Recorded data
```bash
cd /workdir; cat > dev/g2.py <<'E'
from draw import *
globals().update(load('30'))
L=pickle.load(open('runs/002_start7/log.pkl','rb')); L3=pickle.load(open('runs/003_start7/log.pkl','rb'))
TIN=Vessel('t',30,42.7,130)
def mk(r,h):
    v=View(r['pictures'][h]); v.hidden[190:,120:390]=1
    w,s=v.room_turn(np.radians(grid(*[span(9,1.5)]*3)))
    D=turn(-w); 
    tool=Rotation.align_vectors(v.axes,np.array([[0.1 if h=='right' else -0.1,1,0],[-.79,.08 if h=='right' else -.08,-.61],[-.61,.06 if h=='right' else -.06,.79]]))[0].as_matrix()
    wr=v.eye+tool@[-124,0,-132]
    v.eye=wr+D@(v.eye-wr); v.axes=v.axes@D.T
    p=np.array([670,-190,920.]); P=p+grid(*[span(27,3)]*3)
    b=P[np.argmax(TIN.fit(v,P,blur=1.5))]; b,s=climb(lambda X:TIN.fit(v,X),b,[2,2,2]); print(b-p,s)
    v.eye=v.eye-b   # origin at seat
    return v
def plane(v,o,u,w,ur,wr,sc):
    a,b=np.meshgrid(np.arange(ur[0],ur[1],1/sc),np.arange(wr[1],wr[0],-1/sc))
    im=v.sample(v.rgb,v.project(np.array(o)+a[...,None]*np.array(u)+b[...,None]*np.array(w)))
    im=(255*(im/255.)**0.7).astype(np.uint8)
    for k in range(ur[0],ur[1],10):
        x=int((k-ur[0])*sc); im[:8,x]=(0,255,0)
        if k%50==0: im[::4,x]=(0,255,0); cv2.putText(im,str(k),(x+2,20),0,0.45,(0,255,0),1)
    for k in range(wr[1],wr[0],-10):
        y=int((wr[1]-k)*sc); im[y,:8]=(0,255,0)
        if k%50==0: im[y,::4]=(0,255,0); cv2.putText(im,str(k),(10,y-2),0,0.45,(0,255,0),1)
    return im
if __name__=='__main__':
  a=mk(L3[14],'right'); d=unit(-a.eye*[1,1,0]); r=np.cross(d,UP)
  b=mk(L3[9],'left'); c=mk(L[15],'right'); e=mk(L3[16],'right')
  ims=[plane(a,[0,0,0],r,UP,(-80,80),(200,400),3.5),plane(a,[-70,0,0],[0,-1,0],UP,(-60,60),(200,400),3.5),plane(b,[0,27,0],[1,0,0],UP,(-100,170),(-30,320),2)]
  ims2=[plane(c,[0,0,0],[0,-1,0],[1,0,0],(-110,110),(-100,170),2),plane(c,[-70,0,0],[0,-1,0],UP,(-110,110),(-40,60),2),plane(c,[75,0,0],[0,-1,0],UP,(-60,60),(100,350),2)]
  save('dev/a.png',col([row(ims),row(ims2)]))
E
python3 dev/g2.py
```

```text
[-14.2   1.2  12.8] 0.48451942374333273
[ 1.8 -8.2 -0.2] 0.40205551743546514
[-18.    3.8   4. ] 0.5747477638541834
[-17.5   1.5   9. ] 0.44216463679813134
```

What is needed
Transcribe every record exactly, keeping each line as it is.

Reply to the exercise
```bash
cd /workdir; cat > dev/g2.py <<'E'
from draw import *
globals().update(load('30'))
L=pickle.load(open('runs/002_start7/log.pkl','rb')); L3=pickle.load(open('runs/003_start7/log.pkl','rb'))
TIN=Vessel('t',30,42.7,130)
def mk(r,h):
    v=View(r['pictures'][h]); v.hidden[190:,120:390]=1
    w,s=v.room_turn(np.radians(grid(*[span(9,1.5)]*3)))
    D=turn(-w); 
    tool=Rotation.align_vectors(v.axes,np.array([[0.1 if h=='right' else -0.1,1,0],[-.79,.08 if h=='right' else -.08,-.61],[-.61,.06 if h=='right' else -.06,.79]]))[0].as_matrix()
    wr=v.eye+tool@[-124,0,-132]
    v.eye=wr+D@(v.eye-wr); v.axes=v.axes@D.T
    p=np.array([670,-190,920.]); P=p+grid(*[span(27,3)]*3)
    b=P[np.argmax(TIN.fit(v,P,blur=1.5))]; b,s=climb(lambda X:TIN.fit(v,X),b,[2,2,2]); print(b-p,s)
    v.eye=v.eye-b   # origin at seat
    return v
def plane(v,o,u,w,ur,wr,sc):
    a,b=np.meshgrid(np.arange(ur[0],ur[1],1/sc),np.arange(wr[1],wr[0],-1/sc))
    im=v.sample(v.rgb,v.project(np.array(o)+a[...,None]*np.array(u)+b[...,None]*np.array(w)))
    im=(255*(im/255.)**0.7).astype(np.uint8)
    for k in range(ur[0],ur[1],10):
        x=int((k-ur[0])*sc); im[:8,x]=(0,255,0)
        if k%50==0: im[::4,x]=(0,255,0); cv2.putText(im,str(k),(x+2,20),0,0.45,(0,255,0),1)
    for k in range(wr[1],wr[0],-10):
        y=int((wr[1]-k)*sc); im[y,:8]=(0,255,0)
        if k%50==0: im[y,::4]=(0,255,0); cv2.putText(im,str(k),(10,y-2),0,0.45,(0,255,0),1)
    return im
if __name__=='__main__':
  a=mk(L3[14],'right'); d=unit(-a.eye*[1,1,0]); r=np.cross(d,UP)
  b=mk(L3[9],'left'); c=mk(L[15],'right'); e=mk(L3[16],'right')
  ims=[plane(a,[0,0,0],r,UP,(-80,80),(200,400),3.5),plane(a,[-70,0,0],[0,-1,0],UP,(-60,60),(200,400),3.5),plane(b,[0,27,0],[1,0,0],UP,(-100,170),(-30,320),2)]
  ims2=[plane(c,[0,0,0],[0,-1,0],[1,0,0],(-110,110),(-100,170),2),plane(c,[-70,0,0],[0,-1,0],UP,(-110,110),(-40,60),2),plane(c,[75,0,0],[0,-1,0],UP,(-60,60),(100,350),2)]
  save('dev/a.png',col([row(ims),row(ims2)]))
E
python3 dev/g2.py
```

```text
[-14.2   1.2  12.8] 0.48451942374333273
[ 1.8 -8.2 -0.2] 0.40205551743546514
[-18.    3.8   4. ] 0.5747477638541834
[-17.5   1.5   9. ] 0.44216463679813134
```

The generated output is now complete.